A inteligência artificial continua evoluindo em ritmo acelerado, mas seu futuro não depende apenas de modelos cada vez maiores. Para Jeff Dean, cientista-chefe do Google e uma das principais referências mundiais em IA, a próxima revolução será impulsionada por sistemas mais eficientes, agentes autônomos e pela capacidade de resolver problemas específicos com maior precisão.
Durante sua participação no Startup School 2026, organizado pela Y Combinator, Dean compartilhou sua visão sobre os desafios e oportunidades que devem transformar o desenvolvimento da inteligência artificial nos próximos anos.
Ao lado de Diana Hu, o executivo destacou que automação, engenharia de contexto, hardware especializado e o julgamento humano serão os principais pilares da próxima fase da IA.
A regra de 1% para encontrar oportunidades
Um dos conceitos apresentados por Jeff Dean foi a chamada “regra de 1%”, voltada para empreendedores e desenvolvedores.
Segundo ele, vale a pena buscar áreas nas quais os modelos de IA atuais conseguem resolver apenas cerca de 1% dos problemas existentes.
Quando uma tecnologia já alcança taxas próximas de 20% de sucesso, a tendência é que evolua rapidamente e passe a competir naquele mercado. Já quando o desempenho ainda é muito baixo, existe uma oportunidade maior para desenvolver soluções altamente especializadas.
Como exemplo, Dean citou o AlphaFold, sistema desenvolvido para prever o dobramento de proteínas, que se tornou uma referência ao resolver um problema científico extremamente complexo e específico.
IA capaz de melhorar a si mesma

Outro tema abordado foi o avanço dos sistemas de aprendizado de máquina capazes de se aperfeiçoar de forma autônoma.
Segundo Dean, a inteligência artificial caminhará para modelos que conseguem experimentar diferentes estratégias, dividir problemas complexos em etapas menores e otimizar continuamente seu próprio desempenho.

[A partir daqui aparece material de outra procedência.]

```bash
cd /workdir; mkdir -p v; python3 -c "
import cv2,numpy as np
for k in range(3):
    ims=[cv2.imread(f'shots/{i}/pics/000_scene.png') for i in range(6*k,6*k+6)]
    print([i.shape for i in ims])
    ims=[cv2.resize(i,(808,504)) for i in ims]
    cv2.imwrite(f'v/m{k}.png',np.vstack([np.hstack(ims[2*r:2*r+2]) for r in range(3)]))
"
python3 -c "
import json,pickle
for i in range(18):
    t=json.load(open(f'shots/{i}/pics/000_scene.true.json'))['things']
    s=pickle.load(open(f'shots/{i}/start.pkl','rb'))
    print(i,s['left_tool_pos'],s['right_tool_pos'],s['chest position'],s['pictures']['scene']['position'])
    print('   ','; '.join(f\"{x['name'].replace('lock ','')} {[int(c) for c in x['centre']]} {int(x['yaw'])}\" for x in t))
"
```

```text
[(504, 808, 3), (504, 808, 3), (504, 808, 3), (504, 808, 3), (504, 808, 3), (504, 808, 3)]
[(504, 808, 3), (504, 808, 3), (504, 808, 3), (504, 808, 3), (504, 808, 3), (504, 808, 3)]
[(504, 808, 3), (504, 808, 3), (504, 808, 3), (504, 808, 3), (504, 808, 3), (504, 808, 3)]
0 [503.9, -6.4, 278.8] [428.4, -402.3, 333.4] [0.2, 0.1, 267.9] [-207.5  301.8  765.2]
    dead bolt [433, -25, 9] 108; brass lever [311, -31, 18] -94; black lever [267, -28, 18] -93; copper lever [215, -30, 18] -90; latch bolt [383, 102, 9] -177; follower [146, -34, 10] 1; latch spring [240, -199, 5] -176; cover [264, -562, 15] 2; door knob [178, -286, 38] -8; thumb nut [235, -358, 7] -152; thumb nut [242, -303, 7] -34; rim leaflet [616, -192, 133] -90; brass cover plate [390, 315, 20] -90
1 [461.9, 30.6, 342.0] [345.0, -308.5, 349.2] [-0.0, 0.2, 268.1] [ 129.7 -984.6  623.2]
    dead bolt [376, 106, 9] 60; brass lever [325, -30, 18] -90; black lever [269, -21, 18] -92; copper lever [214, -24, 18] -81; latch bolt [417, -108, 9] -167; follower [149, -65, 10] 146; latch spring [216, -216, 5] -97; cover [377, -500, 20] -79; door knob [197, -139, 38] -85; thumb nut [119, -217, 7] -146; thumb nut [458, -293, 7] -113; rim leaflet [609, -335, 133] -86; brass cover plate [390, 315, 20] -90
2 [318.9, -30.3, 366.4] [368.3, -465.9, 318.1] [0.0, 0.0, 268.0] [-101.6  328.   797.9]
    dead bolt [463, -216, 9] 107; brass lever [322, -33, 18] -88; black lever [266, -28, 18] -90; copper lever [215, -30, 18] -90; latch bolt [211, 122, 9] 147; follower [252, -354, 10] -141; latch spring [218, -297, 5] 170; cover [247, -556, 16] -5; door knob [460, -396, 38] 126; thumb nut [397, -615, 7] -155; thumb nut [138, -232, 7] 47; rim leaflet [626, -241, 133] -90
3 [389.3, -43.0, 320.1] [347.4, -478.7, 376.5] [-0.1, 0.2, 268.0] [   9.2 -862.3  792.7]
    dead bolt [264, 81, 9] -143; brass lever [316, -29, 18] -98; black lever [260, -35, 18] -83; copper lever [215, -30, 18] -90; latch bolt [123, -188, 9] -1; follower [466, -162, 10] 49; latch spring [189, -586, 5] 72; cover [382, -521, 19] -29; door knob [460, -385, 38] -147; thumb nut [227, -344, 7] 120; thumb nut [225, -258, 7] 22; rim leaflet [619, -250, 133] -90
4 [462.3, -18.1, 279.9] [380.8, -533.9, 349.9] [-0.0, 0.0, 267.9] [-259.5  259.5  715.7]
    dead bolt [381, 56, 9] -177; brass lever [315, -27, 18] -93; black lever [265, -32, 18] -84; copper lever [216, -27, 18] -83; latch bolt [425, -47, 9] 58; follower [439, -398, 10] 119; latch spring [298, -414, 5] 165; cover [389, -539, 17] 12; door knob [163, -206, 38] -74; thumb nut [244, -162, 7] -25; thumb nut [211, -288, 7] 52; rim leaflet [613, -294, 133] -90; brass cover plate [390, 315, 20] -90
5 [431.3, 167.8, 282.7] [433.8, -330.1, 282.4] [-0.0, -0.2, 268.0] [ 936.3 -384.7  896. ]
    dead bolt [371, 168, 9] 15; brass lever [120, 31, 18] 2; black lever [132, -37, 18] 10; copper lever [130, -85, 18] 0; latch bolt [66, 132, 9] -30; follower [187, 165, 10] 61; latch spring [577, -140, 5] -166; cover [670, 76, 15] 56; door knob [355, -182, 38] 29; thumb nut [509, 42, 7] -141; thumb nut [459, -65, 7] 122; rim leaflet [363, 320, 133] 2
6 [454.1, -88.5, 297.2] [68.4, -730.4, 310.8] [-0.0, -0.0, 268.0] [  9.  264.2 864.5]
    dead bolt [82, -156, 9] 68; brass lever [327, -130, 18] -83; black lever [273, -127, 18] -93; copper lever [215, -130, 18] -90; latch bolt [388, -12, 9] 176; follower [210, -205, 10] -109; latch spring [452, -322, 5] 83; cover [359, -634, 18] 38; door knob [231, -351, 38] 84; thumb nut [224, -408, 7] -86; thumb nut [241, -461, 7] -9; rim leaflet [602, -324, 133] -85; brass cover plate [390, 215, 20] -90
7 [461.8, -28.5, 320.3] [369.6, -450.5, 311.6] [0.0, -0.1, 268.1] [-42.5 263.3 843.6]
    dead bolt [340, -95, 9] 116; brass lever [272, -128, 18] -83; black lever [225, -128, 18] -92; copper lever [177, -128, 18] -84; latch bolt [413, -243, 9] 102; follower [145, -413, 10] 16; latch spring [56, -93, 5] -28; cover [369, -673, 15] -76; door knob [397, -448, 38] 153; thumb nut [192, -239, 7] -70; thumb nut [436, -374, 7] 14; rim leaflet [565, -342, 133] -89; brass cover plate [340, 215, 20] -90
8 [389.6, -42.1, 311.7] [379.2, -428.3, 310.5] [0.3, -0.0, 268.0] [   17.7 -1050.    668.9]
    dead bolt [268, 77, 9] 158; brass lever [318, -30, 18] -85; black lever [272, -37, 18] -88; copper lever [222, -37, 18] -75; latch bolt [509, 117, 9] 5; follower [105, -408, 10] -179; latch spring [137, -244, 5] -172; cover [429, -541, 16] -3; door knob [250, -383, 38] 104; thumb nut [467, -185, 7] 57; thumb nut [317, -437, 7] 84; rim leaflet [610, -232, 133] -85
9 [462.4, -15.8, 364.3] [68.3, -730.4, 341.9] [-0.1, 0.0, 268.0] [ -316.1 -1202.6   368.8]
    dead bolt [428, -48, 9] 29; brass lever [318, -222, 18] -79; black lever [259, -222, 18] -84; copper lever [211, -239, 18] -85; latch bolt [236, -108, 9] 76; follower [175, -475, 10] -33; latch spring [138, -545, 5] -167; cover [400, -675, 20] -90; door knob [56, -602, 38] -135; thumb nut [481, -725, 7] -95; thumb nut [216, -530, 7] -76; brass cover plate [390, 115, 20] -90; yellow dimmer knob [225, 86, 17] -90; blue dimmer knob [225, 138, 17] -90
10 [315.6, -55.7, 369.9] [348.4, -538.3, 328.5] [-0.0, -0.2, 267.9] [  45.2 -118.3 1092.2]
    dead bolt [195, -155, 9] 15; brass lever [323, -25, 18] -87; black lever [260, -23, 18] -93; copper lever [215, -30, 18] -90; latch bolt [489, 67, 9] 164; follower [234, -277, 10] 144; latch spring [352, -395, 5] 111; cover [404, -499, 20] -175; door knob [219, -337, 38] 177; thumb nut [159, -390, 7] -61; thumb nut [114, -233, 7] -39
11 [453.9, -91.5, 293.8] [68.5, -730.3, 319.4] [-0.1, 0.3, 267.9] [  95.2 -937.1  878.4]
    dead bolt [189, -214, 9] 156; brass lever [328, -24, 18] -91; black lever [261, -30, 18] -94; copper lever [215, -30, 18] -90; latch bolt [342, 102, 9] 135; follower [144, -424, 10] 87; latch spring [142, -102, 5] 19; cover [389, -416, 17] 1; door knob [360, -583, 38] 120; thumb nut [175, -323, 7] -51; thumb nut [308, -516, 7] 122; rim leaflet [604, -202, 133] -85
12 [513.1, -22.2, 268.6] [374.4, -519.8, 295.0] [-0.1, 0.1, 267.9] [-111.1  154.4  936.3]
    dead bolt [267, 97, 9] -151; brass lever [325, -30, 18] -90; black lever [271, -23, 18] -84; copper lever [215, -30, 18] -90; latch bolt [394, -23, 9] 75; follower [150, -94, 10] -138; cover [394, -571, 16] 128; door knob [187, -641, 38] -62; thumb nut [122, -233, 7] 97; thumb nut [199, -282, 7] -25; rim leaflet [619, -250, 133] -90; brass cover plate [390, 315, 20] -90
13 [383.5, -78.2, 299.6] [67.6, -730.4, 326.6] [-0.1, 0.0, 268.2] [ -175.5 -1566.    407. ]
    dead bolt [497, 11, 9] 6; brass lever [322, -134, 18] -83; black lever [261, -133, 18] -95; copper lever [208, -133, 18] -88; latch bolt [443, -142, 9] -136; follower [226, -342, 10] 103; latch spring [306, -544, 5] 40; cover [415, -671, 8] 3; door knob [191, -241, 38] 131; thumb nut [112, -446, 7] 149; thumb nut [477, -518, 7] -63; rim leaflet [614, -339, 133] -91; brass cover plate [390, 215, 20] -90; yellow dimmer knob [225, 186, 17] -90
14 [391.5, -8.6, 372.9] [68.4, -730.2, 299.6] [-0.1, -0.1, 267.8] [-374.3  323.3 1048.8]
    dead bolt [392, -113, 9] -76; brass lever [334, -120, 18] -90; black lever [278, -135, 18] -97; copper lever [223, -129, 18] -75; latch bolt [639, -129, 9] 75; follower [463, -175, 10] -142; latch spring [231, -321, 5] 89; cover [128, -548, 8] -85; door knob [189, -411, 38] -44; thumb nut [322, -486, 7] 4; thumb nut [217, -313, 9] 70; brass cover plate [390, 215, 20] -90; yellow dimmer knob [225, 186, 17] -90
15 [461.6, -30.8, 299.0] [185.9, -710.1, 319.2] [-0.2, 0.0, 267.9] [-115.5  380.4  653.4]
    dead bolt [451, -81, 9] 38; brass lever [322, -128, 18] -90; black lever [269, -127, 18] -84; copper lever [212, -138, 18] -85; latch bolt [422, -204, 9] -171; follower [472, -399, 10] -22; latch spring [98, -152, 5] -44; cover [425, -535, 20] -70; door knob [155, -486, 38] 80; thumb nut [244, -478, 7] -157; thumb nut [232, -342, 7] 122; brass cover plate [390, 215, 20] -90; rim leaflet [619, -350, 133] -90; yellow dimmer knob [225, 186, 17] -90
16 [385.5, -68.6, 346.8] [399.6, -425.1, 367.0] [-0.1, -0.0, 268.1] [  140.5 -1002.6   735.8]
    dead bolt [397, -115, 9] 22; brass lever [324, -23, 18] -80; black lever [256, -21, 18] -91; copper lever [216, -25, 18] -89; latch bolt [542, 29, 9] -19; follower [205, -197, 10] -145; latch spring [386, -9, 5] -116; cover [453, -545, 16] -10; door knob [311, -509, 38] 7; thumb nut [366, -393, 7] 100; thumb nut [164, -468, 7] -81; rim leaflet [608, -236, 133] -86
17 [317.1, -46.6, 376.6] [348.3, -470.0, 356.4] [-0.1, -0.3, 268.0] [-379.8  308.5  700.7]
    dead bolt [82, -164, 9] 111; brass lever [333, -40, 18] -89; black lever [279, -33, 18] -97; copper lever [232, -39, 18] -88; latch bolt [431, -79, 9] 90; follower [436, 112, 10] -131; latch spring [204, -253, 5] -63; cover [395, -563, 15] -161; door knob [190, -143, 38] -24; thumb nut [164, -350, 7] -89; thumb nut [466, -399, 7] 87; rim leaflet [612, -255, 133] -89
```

Essa evolução deve acelerar pesquisas científicas e projetos de engenharia, reduzindo significativamente o tempo necessário para desenvolver novas soluções.
Hoje, agentes de IA já conseguem executar tarefas complexas, como reescrever softwares inteiros em diferentes linguagens de programação para aumentar desempenho, segurança ou compatibilidade.
Em alguns casos, esses processos podem durar dias ou semanas sem necessidade de intervenção humana direta.
Hardware eficiente será fundamental
Para Jeff Dean, o futuro da inteligência artificial também depende da evolução do hardware.
Ele explicou que transportar dados pode consumir até mil vezes mais energia do que realizar os próprios cálculos.
Por isso, o desenvolvimento de chips especializados capazes de processar informações localmente tornou-se um dos principais desafios da indústria.
Esse foi justamente o motivo que levou o Google a criar os TPUs (Tensor Processing Units), processadores desenvolvidos especificamente para acelerar modelos de inteligência artificial, reduzindo tanto o consumo energético quanto o tempo de resposta.
A engenharia de contexto ganha protagonismo
Segundo Dean, o avanço da IA não será determinado apenas pelo tamanho dos modelos ou pela quantidade de dados utilizados durante o treinamento.
O diferencial estará na chamada engenharia de contexto, conceito que combina modelos avançados com ferramentas externas, sistemas de recuperação de informações, APIs e agentes inteligentes capazes de coordenar tarefas complexas.
Essa abordagem permite que equipes relativamente pequenas desenvolvam aplicações sofisticadas utilizando modelos já existentes, concentrando seus esforços na integração de ferramentas e na construção de habilidades específicas para cada agente.
O especialista explicou que esses “skills” tornam os agentes mais eficientes em atividades como desenvolvimento de software, revisão de código, pesquisa e automação de processos.
O julgamento humano continuará sendo essencial

Apesar do avanço da automação, Jeff Dean acredita que uma das competências mais valiosas continuará sendo exclusivamente humana.
Segundo ele, definir quais problemas realmente merecem ser resolvidos e elaborar especificações claras continuará sendo uma habilidade estratégica.
“O segredo está em ter bom senso para decidir em que trabalhar e como orientar os agentes”, afirmou durante a conversa.
Dean também aconselhou empreendedores e desenvolvedores a escolher projetos pelos quais sintam verdadeira motivação e que possam gerar impacto positivo.
Para ele, a principal pergunta deve ser simples: se o projeto der certo, o mundo será um lugar melhor por causa do que foi construído? Essa visão, segundo o cientista, continuará sendo um dos fatores mais importantes para orientar o desenvolvimento da inteligência artificial nos próximos anos.